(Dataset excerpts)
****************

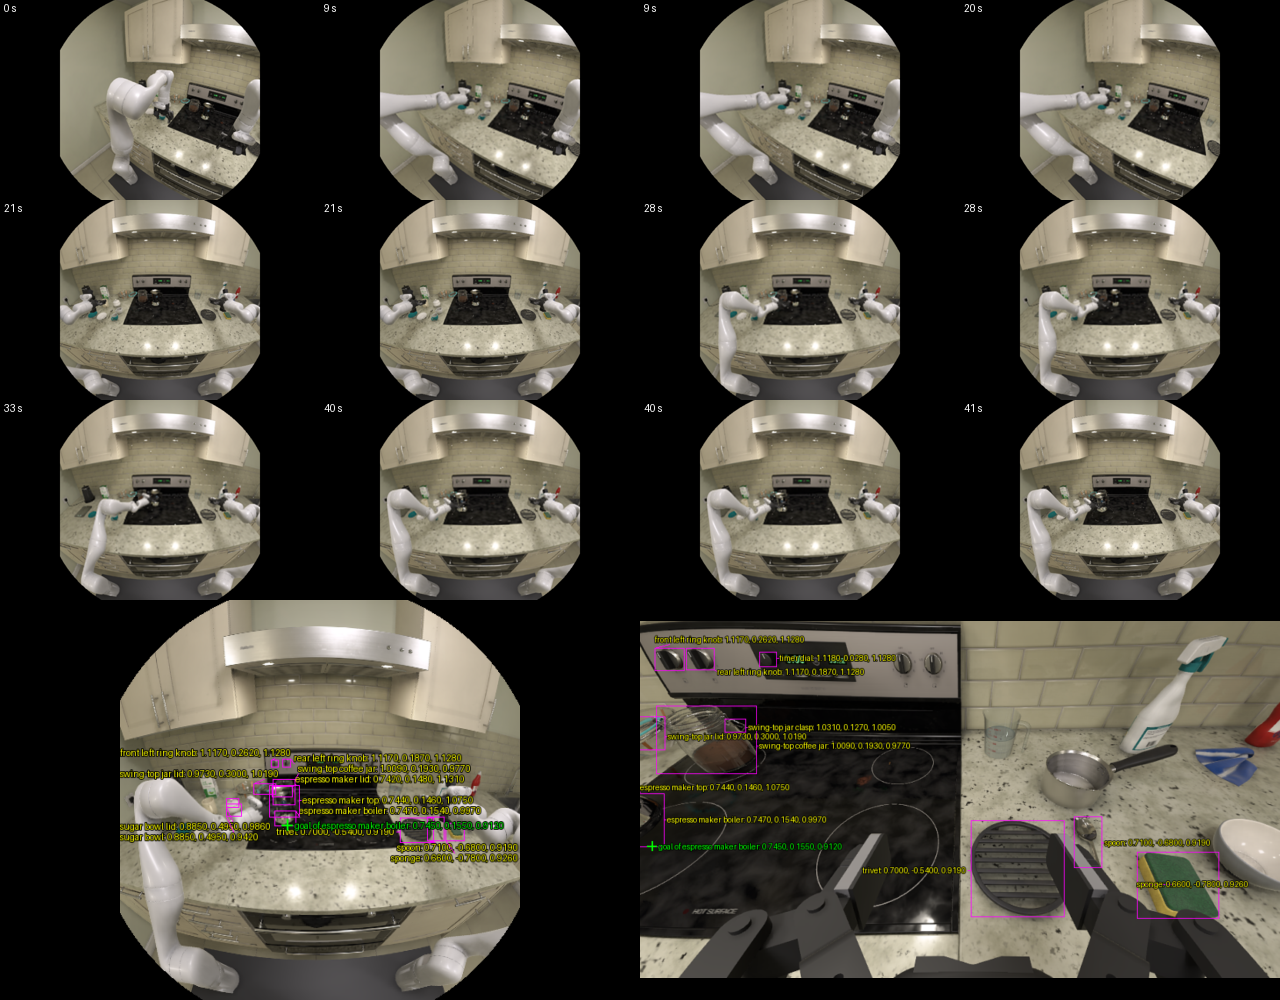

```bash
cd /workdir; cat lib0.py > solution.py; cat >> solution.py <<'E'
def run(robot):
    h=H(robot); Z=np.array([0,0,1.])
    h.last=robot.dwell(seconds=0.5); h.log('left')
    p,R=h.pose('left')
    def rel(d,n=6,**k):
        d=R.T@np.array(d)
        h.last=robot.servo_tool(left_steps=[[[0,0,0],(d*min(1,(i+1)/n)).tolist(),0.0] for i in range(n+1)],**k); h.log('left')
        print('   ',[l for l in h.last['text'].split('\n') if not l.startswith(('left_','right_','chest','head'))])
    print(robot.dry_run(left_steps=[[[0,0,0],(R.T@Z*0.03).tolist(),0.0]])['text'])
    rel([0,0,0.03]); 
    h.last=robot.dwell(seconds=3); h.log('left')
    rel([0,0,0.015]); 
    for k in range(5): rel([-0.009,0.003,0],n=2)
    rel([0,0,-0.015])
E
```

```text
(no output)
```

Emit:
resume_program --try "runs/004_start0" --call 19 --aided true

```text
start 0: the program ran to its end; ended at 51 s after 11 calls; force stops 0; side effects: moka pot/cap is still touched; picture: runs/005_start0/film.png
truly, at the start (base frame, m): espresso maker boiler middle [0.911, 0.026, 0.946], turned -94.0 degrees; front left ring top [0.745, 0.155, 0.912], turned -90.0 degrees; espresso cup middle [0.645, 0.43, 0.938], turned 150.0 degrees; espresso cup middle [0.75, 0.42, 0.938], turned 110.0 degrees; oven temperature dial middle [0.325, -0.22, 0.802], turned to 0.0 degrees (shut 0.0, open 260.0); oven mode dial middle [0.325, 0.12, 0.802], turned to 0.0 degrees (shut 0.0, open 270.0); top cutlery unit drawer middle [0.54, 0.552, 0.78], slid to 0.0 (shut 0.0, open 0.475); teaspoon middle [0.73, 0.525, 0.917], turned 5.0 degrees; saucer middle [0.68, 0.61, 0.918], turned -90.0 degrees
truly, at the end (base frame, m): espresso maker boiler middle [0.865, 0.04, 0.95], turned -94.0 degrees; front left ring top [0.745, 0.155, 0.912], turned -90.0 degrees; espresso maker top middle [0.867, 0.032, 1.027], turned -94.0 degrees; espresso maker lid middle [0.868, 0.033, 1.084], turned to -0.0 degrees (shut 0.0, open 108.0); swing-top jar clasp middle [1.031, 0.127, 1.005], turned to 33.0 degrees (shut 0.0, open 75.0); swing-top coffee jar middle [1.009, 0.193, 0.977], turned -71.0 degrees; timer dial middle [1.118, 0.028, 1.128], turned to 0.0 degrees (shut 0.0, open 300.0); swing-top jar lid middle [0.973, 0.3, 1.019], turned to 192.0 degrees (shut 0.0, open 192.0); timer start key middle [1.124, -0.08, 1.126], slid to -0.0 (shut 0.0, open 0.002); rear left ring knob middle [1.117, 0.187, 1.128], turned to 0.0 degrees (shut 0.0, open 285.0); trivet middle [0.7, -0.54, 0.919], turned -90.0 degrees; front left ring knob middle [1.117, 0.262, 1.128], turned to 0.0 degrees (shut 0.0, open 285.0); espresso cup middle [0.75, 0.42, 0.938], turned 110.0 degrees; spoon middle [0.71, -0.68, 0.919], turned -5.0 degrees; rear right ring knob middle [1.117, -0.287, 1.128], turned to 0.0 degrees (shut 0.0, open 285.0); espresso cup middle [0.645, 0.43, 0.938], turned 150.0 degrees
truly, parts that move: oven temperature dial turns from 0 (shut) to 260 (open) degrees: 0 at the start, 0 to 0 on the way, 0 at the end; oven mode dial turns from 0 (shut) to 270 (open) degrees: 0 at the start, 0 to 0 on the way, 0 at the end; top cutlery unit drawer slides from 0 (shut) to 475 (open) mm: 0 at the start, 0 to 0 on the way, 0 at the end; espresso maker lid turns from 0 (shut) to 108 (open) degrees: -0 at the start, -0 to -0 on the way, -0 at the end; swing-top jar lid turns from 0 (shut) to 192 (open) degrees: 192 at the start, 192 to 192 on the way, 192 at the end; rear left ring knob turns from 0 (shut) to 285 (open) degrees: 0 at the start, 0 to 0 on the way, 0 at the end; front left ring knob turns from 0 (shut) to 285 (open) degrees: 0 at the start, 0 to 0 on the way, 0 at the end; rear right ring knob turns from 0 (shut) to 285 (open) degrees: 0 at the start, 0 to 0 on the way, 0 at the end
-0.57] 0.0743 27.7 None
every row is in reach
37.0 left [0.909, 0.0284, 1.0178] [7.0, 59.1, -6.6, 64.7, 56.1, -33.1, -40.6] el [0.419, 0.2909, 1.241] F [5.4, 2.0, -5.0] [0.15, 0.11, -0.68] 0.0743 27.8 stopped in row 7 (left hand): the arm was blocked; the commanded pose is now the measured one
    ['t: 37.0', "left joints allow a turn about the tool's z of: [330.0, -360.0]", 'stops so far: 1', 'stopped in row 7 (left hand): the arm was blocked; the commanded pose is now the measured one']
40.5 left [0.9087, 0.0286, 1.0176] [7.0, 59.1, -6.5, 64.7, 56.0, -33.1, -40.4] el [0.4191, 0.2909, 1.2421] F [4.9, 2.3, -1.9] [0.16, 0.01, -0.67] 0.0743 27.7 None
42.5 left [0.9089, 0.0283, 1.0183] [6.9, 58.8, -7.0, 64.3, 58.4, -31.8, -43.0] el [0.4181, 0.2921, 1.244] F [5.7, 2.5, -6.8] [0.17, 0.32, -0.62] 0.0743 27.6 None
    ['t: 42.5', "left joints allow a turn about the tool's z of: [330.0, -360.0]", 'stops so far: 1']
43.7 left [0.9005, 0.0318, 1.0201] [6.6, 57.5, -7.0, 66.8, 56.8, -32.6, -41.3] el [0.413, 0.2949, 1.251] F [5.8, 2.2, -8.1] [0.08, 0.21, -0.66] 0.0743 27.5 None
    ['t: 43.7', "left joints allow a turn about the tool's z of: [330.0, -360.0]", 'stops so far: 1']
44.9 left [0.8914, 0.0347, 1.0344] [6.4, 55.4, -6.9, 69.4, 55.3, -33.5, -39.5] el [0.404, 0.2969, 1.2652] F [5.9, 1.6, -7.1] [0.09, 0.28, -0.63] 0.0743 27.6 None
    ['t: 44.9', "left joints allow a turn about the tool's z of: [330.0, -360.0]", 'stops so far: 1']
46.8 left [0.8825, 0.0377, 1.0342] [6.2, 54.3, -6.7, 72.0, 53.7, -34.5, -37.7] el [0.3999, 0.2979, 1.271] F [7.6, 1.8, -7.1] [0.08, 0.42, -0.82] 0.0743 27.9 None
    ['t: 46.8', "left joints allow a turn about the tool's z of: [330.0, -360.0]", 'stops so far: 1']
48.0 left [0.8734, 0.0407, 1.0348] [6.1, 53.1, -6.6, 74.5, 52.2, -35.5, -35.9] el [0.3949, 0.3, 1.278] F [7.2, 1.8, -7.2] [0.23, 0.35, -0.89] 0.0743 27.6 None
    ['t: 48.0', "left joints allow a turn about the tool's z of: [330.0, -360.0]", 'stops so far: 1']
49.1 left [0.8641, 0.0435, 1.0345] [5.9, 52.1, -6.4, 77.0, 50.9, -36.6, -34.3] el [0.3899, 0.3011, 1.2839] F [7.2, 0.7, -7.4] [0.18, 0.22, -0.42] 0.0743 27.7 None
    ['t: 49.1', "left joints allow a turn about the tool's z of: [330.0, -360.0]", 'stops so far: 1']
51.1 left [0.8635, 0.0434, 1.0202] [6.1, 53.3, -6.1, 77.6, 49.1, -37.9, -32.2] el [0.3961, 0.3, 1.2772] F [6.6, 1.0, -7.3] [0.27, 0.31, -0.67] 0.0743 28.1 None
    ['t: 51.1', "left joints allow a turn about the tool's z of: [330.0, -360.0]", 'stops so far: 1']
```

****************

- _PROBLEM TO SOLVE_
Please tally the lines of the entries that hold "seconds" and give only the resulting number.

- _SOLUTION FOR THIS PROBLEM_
2